“髪 を伸ばす =我慢 ”はもうやめよう! 編集部がゆく★伸ばしかけ イメチェン1年レポート (Vol.10 U-REALM 高木裕介 )
小社 アラサー編集が、体を髪をはって“伸ばしかけ イメチェン ”していく連載、ついに最終回です。校則、就活、結婚式などに備えて「髪を伸ばしている」女子、そしてそんなお客さまに心当たりのある美容師さんの 「それでも イメチェン したい!」に応えるべくチャレンジしてまいりました。ラストの イメチェン の結果はいかに?
この連載のルール
1 「長さを変えないで イメチェン させてください」とオーダーする
2 来店周期は1カ月半に1回がめやす
3 毎回 カット はマスト、カラー& パーマ は自由
髪型 の要素にはレングス(長さ)のほかに
● フォルム(形)
● 質感
が、変えられるポイント。この2つは、髪 の重なりや量感を繊細に調整する技術が求められるので大胆なレングスチェンジをしなくても微差で変えられる人は、カット がうまい美容師さんといえます。
この連載では、編集Nが過去に数々の カット 企画でお仕事した美容師さんのうち「腕に覚えがありまくりそう」なみなさまを独断でリストアップ。
毎回少しずつ変化を加えていただきながら 髪 を伸ばしていく様子を通して、 美容師 さんには「伸ばしている 」オーダーでも踏み込んで提案する勇気を、一般女性には「髪 を 伸ばす=我慢 」じゃない! というワクワクをお届けしてきました。
今回は10回目、いよいよ最終回です!
“誰でもかわいくなれる”
ロング ヘアのエキスパート!
1年前の8月にはショートカットだった髪も、すっかり伸びて ロング ヘアと呼べる長さになりました。
連載最終回の今回は、 ロング になったらずっと切ってもらいたいと思っていた人… U-REALM 高木裕介 さんです!
高木さんは表参道を始め、銀座・新宿・渋谷など都内を中心に11店舗を展開するU-REALMグループの代表。そんな経営者として手腕を発揮する高木さんですが、スタイリスト時代は雑誌の表紙やタレントのヘアメイクとして活躍しながらも、サロンワークでは1日約40人入客し、9割がリピートするというヘアデザイナーだったのです。
どれだけマルチなんですか。そんな人の カット やサロンワーク、ぜひ体感したい!と思いお願いしました★
ではまず、Beforeから
前回から1カ月半強が経過。すっかりロングですよね! 前髪を薄く取り、自然に短くしてもらったので、伸びてはきましたが自然にサイドパートでスタイリングできました。

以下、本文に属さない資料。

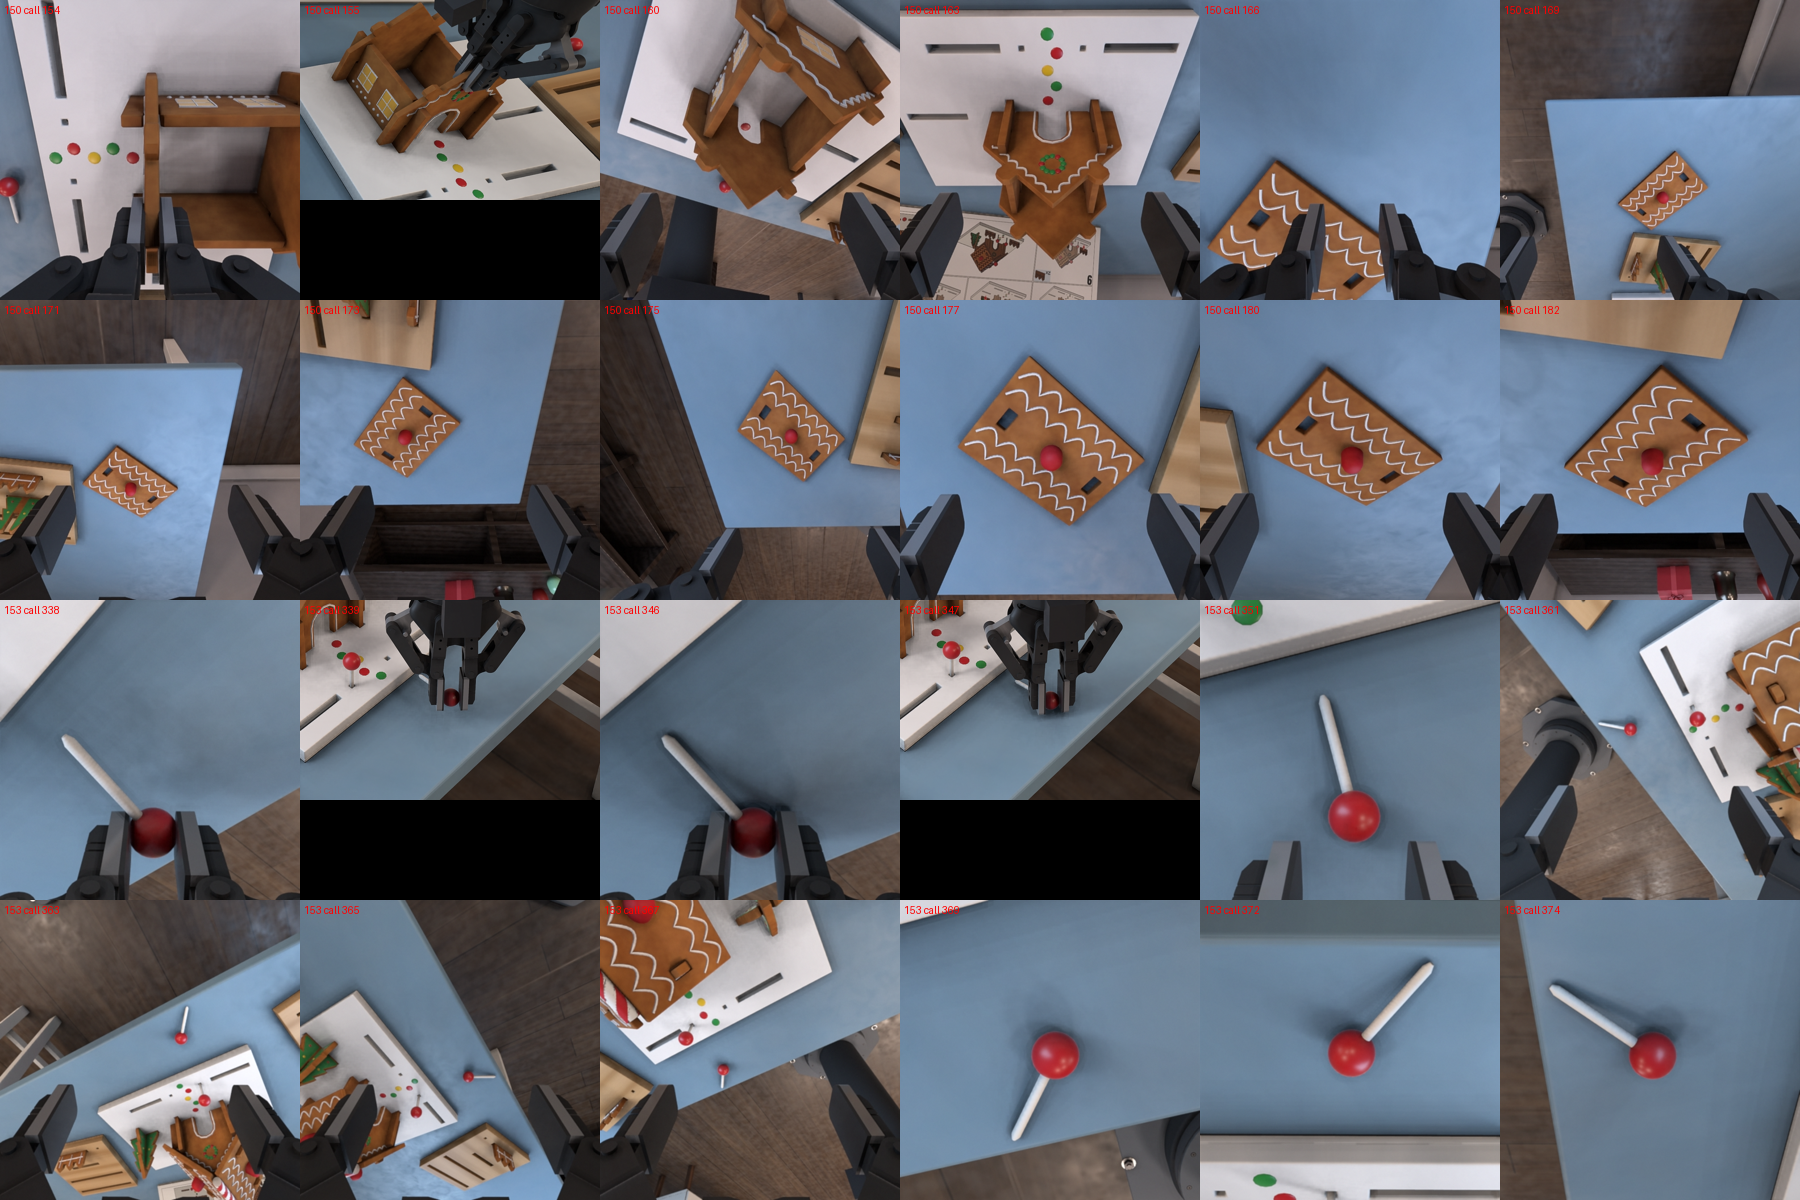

また、個人的にはヘアカラーの褪色の仕方を褒められることが多かったです。黄色く褪色していくタイプの髪質なのですが、ほんのり赤みが残った自然なベージュで、肌色も比較的明るく見せてくれました。
そして! 最終回ということで、比べてみました… 左は連載第1回の仕上がり、右は今回です。えり足の伸びた長さを測ってみましたら、17cm伸びていました。
表面は段が入って短いのですが、それでも1年前よりは長いですよね。
「切りながらでも、11カ月でこれだけ伸びるんだ!」と、自分で始めたことながら改めてビックリでした◎
気持ちよく伸ばしていける
メンテナンス カット
高木 よろしくお願いします! 今回が最後なんですよね。どんな感じがいいとか、ありますか?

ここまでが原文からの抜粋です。